= Astronomische Vereinigung Kärntens =

The Carinthian Astronomical Association (CAA – German: Astronomische Vereinigung Kärntens, AVK) Is the second great astronomical association in Austria. The CAA owns two observatories and one planetarium. One observatory is located near Klagenfurt, on the Kreuzbergl, the other on the Gerlitze, near Villach. The planetarium is situated at Klagenfurt near Minimundus.

== History ==
In 1961 the maths teacher Helmut Lenhof from Klagenfurt arranged a trip to the solar eclipse in the Apennine Mountains. Some of the participants became the core of the CAA.

Still in the same year on 17 June the "Vereinigung der Sternfreunde" was founded. One of its objectives was to build a public observatory.

The city of Klagenfurt provided the old tower on the Kreuzbergl, which was built in 1895 for the visit of Kaiser Franz Josef I, to transform it in an observatory. Proximately it was revealed that another group of amateur astronomers from the Highschool of Klagenfurt has had also the idea to build an observatory. As a result, these two groups were united.
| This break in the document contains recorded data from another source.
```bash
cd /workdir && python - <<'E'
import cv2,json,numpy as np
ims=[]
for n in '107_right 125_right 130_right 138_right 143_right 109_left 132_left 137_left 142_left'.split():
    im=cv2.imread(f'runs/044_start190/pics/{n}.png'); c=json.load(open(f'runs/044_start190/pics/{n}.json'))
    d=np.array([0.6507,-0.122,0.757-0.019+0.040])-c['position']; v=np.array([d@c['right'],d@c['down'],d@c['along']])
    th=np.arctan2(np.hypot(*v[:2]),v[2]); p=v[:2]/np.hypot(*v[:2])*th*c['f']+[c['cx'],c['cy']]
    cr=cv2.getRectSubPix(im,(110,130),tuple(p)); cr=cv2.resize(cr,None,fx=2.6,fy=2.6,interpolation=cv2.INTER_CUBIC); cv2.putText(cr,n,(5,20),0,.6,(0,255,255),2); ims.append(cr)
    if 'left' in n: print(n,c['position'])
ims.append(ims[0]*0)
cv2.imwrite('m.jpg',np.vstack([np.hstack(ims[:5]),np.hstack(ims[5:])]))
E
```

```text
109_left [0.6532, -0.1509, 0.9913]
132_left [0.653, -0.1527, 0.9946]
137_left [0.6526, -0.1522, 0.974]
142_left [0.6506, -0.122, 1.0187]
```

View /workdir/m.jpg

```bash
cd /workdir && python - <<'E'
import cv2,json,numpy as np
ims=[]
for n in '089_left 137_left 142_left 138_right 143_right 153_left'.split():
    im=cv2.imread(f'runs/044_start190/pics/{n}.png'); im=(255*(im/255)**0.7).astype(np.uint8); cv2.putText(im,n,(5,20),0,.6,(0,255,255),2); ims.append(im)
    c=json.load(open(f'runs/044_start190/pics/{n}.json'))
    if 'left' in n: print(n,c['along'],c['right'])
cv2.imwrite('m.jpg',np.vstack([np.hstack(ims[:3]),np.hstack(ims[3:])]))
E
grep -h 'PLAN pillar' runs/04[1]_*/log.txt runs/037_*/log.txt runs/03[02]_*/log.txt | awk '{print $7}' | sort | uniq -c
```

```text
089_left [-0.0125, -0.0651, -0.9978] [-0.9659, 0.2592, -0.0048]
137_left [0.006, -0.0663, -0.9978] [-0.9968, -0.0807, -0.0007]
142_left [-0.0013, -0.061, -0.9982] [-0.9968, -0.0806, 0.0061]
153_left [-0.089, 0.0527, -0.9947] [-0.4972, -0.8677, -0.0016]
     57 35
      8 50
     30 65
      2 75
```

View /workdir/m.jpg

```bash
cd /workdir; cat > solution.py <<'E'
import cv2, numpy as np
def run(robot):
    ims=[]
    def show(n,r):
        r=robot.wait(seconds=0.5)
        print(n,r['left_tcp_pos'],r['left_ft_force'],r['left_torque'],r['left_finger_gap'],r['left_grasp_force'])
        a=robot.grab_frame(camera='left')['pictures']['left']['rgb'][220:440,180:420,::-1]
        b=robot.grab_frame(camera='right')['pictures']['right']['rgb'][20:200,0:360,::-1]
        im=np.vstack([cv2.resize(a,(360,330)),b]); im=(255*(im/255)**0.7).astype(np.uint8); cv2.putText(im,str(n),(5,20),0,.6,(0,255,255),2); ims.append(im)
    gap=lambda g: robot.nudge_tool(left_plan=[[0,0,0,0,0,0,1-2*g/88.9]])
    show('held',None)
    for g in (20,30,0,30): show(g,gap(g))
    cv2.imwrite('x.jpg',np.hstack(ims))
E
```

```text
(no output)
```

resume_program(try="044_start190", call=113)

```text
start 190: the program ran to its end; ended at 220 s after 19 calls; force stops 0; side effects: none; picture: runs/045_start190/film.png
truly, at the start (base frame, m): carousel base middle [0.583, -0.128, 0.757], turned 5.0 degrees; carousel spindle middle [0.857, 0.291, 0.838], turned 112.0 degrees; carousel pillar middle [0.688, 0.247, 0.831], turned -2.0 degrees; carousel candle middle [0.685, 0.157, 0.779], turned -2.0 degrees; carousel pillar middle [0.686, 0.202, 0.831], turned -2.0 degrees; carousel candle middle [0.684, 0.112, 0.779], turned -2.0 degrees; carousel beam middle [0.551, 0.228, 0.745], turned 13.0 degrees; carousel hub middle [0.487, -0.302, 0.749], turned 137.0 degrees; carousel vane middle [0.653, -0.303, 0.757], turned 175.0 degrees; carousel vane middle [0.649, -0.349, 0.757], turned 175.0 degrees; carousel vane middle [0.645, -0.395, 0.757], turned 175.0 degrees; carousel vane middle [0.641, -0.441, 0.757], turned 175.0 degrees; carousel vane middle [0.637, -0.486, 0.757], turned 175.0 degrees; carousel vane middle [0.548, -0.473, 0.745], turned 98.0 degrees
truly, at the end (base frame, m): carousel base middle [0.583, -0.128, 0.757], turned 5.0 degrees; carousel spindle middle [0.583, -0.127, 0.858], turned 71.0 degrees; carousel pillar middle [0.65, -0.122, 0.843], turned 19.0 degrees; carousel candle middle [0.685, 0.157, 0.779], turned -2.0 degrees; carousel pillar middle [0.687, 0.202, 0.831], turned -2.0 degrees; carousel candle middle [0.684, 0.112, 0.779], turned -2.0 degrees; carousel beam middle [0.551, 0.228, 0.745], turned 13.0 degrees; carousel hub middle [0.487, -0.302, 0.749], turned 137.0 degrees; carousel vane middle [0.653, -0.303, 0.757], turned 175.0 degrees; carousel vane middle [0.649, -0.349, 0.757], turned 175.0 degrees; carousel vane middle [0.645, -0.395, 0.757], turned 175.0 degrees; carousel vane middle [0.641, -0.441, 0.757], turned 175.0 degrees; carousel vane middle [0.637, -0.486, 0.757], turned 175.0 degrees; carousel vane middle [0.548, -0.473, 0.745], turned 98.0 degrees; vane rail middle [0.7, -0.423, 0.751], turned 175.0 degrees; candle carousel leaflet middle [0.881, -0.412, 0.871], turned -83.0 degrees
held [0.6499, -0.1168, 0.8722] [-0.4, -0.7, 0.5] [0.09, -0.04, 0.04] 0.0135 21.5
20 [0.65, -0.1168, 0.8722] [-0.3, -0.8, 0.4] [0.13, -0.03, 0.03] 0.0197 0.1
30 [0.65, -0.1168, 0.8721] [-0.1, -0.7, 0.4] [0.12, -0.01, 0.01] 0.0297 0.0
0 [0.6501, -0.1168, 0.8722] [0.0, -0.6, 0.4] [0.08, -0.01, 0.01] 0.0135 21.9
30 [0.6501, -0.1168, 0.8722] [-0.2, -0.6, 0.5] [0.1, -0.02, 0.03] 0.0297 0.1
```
To construct and fund the observatory the "Verein zu Errichtung einer Volkssternwarte am Kreuzbergl" was founded. This association was dissolved after the inauguration in September 1965 and the observatory became property of the "Vereinigung der Sternfreunde".

The university of Graz lend the CAA a refracting telescope with an aperture of 134mm and a focal length of 2000mm. This telescope was replaced by another refracting telescope from the company Wachter.

Eight years later the CAA got the chance to make observations from the Gerlitzen. In 1997 the observatory was modernized, and the old telescope was replaced by a Ritchey-Chrétien telescope. Today this telescope is also used for astrophotography.

== The planetarium ==
In the same year of the modernization of the Gerlitzen observatory, the planetarium was inaugurated too. Already after the construction of the Kreuzbergl observatory the CAA wanted to have a planetarium. Therefore, the city of Klagenfurt provided an estate near the city at the Wörthersee. The entire construction cost about €900,000 ($1,300,000) and was supported by donors.

Nowadays the planetarium works together with Minimundus and offers nearly 2.000 presentations a year with about 40.000 visitors.